Okay so if Lasagna isn't good enough...

Like seriously, I am kind of obsessed with lasagna... the layers of smooth and creamy Ricotta, Mozzarella, and Parmesan cheeses, the soft and tender noodles, and you cant forget about the tangy tomato sauce.  Oh, and the meat! Italian sausage is my fave in a basic baked lasagna dish.

But sorry, this isn't your typical Lasagna..

And as my grandmother said, "It may just be better"...

So yes, Lasagna rolls are that good.

And let me tell you why...

Not only are they super duper easy to make, they are the perfect single serving size, and each bite is equally, if not more, delicious than the last.  Oh, and they are LOADED with cheese, spinach, and some more cheese.  Like really, how does that not sound good?

I tend to make these without meat, but the best part about this recipe is that it is so easy to play around with.  So feel free to add chicken, ground beef, or Italian sausage.

These little roll-ups are honestly one of my favorite dishes to make any night of the week.  Whether you are trying to impress someone, or you just want to cook something delicious and easy for yourself, I promise you cannot go wrong with these little guys!



Ingredients:
10 Lasagna noodles, cooked al dente (This recipe usually makes about 8 roll-ups- I just do 10 in case one breaks in the pot)
1 10-oz. package of frozen spinach, thawed and drained (squeeze out excess liquid)
1 15-oz. container of low fat Ricotta cheese
1 egg
2 cups Mozzarella cheese, shredded and divided
3/4 cup Parmesan cheese, shredded and divided
1/4 tsp Kosher salt
1/4 tsp freshly ground pepper
1-2 cans of your favorite tomato sauce

Directions:
Preheat the oven to 450 degrees F.  Fill a large pot about 3/4 the way full and bring to a boil over high heat.  Add about 10 Lasagna noodles and cook for about 10 minutes until they are al dente.  (Cooked through but still have a good bite).  While the noodles are cooking, combine the spinach, ricotta, egg, 1 cup of the mozzarella, 1/2 cup Parmesan, salt, and pepper in a large bowl.  Make sure the ingredients are mixed well.


Set bowl aside.  In a 9x9 baking dish, add half of your favorite tomato sauce and spread out evenly.


Once the noodles are done cooking, lay out a few carefully on a cookie sheet.  Typically, I will use a paper towel to grab the noodles with.. they are hot! Be extremely careful during this step- you do not want the noodles to break.
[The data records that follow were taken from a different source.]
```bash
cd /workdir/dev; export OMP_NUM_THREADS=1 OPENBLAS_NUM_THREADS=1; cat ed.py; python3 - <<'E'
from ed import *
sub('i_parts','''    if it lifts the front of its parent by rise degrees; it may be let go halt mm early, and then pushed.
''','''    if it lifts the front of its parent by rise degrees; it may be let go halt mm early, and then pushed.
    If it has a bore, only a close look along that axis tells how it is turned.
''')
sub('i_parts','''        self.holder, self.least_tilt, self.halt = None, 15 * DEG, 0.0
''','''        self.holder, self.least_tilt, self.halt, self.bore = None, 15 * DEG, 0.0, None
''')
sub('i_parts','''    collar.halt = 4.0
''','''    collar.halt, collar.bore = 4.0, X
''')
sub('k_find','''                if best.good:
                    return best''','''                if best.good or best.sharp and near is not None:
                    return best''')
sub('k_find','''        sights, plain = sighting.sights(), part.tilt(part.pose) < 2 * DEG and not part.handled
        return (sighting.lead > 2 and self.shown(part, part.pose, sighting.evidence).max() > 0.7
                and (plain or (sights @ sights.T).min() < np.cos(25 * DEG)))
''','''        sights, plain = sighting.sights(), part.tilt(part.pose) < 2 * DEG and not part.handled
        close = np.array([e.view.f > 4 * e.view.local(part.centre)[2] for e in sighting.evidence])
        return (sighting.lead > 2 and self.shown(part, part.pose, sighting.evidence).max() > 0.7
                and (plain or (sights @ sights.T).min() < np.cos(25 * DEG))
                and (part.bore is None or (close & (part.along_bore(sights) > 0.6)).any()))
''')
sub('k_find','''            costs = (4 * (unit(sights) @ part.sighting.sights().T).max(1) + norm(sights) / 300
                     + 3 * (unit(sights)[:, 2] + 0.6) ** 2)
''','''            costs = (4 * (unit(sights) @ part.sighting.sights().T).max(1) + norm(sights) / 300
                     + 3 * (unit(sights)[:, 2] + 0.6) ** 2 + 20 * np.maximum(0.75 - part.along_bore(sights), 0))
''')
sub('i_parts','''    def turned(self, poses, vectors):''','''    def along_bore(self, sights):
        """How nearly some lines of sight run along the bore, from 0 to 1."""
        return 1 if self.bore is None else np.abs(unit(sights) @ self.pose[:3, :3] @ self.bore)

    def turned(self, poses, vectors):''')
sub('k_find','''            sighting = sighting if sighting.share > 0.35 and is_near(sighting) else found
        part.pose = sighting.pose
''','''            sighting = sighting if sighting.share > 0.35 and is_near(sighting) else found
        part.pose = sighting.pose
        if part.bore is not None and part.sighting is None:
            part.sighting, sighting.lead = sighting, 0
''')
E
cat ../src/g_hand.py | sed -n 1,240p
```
Take about 2 heaping TBS of the spinach and cheese mixture and using your hands, press evenly onto each lasagna noodle.


Gently, roll the lasagna noodles to create a roll-up shape.



Set roll-ups seam side down into the sauce in the baking dish.  Repeat with the rest of noodles, filling up the baking dish.  If you want to make more, feel free to use a larger baking dish and two jars of sauce.


Pour remaining half of sauce all over the roll-ups.  Spread out evenly.  


Sprinkle the remaining 1 cup of mozzarella and 1/4 cup of Parmesan all over the top of the roll-ups.


Cover the entire baking dish with tin foil and place in oven.  Bake for 25 minutes, or until sauce is bubbling and cheese is melted.  Take the tin foil off and turn your broiler on high.  Broil the lasagna rolls until the cheese turns golden brown!  (Keep an eye on it, the cheese broils fast!)  Take out and allow it to sit for a few minutes before serving.  Enjoy! :)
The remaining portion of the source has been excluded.